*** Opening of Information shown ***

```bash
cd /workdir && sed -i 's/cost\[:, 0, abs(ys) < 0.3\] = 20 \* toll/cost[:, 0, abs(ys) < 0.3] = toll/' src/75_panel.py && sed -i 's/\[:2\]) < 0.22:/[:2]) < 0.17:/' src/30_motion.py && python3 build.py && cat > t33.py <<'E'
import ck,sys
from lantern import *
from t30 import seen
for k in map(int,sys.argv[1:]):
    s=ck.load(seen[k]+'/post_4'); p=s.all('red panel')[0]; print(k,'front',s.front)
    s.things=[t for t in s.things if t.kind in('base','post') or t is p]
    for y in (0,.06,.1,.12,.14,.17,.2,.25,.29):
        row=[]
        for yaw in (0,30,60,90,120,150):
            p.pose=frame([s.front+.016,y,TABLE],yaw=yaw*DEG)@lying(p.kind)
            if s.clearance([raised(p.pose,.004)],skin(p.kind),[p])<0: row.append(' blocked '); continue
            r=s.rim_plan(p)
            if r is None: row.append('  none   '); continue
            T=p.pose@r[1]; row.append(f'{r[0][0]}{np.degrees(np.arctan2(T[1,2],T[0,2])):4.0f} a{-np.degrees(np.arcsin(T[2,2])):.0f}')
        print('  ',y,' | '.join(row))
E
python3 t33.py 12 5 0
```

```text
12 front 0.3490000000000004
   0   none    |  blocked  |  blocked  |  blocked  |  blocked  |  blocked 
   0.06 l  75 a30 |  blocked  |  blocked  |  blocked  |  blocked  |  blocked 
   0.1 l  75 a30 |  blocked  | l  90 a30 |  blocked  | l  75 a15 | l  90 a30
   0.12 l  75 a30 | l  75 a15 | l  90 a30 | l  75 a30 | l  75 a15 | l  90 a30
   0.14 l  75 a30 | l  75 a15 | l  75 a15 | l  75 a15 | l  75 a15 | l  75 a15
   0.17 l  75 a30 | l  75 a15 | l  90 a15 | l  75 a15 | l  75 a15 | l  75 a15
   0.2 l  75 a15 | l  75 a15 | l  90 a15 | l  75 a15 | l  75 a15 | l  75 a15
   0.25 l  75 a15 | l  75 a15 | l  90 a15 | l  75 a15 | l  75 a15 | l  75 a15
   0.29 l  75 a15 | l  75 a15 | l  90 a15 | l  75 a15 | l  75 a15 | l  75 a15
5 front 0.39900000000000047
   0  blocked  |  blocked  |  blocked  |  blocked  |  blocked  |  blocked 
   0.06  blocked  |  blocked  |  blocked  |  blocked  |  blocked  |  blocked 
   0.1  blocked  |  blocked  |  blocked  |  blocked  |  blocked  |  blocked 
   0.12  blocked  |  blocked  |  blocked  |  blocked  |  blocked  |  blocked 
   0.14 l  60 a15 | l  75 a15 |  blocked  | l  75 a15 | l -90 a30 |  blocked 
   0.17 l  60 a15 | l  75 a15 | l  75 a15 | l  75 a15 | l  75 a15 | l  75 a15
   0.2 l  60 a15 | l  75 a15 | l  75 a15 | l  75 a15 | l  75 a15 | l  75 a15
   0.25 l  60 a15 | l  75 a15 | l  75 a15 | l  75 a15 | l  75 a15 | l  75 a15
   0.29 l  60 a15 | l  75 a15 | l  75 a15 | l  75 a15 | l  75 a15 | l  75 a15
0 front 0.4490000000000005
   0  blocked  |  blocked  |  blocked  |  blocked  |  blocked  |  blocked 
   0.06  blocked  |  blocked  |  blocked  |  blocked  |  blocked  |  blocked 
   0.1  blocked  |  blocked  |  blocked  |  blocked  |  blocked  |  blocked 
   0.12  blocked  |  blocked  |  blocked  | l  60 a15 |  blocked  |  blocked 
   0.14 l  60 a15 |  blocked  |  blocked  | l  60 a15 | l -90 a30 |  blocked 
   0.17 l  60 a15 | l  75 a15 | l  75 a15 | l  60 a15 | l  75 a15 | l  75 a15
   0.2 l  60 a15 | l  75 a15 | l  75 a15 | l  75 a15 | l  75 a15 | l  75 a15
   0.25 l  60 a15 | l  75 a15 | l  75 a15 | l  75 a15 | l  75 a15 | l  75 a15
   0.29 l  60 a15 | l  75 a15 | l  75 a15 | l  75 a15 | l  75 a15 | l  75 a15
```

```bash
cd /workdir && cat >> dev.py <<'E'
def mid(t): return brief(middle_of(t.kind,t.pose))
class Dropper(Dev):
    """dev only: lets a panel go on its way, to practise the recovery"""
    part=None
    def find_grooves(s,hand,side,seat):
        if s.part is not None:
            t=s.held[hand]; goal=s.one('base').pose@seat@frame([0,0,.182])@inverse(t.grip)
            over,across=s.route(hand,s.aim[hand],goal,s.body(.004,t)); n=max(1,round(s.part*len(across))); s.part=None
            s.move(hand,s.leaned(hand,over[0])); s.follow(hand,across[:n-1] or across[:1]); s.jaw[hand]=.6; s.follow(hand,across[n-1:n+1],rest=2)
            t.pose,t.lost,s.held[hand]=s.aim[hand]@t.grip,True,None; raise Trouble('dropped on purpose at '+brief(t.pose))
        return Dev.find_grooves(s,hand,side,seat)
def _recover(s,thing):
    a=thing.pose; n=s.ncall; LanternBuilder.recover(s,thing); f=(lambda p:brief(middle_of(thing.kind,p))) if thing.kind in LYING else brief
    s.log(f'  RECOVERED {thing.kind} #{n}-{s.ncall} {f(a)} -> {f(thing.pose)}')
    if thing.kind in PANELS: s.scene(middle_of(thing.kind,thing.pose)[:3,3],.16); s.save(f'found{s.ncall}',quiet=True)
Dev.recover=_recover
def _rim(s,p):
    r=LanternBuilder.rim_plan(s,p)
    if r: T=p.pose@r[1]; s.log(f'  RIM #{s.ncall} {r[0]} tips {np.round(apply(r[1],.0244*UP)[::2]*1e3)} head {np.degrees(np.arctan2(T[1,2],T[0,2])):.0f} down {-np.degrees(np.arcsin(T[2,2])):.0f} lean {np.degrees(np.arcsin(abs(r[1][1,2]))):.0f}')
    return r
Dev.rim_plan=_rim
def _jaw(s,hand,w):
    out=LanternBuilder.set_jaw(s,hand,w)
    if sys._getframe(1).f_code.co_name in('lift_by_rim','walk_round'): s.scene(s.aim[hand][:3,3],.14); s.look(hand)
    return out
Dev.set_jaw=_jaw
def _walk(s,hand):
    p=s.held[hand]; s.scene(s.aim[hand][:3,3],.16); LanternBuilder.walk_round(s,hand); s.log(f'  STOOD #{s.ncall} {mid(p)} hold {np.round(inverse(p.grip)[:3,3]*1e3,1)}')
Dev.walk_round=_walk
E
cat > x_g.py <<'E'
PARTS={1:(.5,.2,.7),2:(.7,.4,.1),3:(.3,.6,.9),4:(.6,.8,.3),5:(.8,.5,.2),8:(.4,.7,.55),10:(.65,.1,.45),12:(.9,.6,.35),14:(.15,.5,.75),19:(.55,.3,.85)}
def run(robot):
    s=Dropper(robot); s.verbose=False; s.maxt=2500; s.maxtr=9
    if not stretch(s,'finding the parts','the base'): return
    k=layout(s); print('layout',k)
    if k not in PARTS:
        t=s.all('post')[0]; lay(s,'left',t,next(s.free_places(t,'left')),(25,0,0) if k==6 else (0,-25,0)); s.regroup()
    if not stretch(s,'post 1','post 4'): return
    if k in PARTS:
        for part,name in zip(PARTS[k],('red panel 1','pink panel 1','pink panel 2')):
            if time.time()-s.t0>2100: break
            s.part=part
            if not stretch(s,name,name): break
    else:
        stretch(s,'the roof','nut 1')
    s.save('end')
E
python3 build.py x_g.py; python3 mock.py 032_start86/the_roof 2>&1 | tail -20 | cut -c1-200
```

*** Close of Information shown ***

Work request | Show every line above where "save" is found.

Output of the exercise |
    if thing.kind in PANELS: s.scene(middle_of(thing.kind,thing.pose)[:3,3],.16); s.save(f'found{s.ncall}',quiet=True)
    s.save('end')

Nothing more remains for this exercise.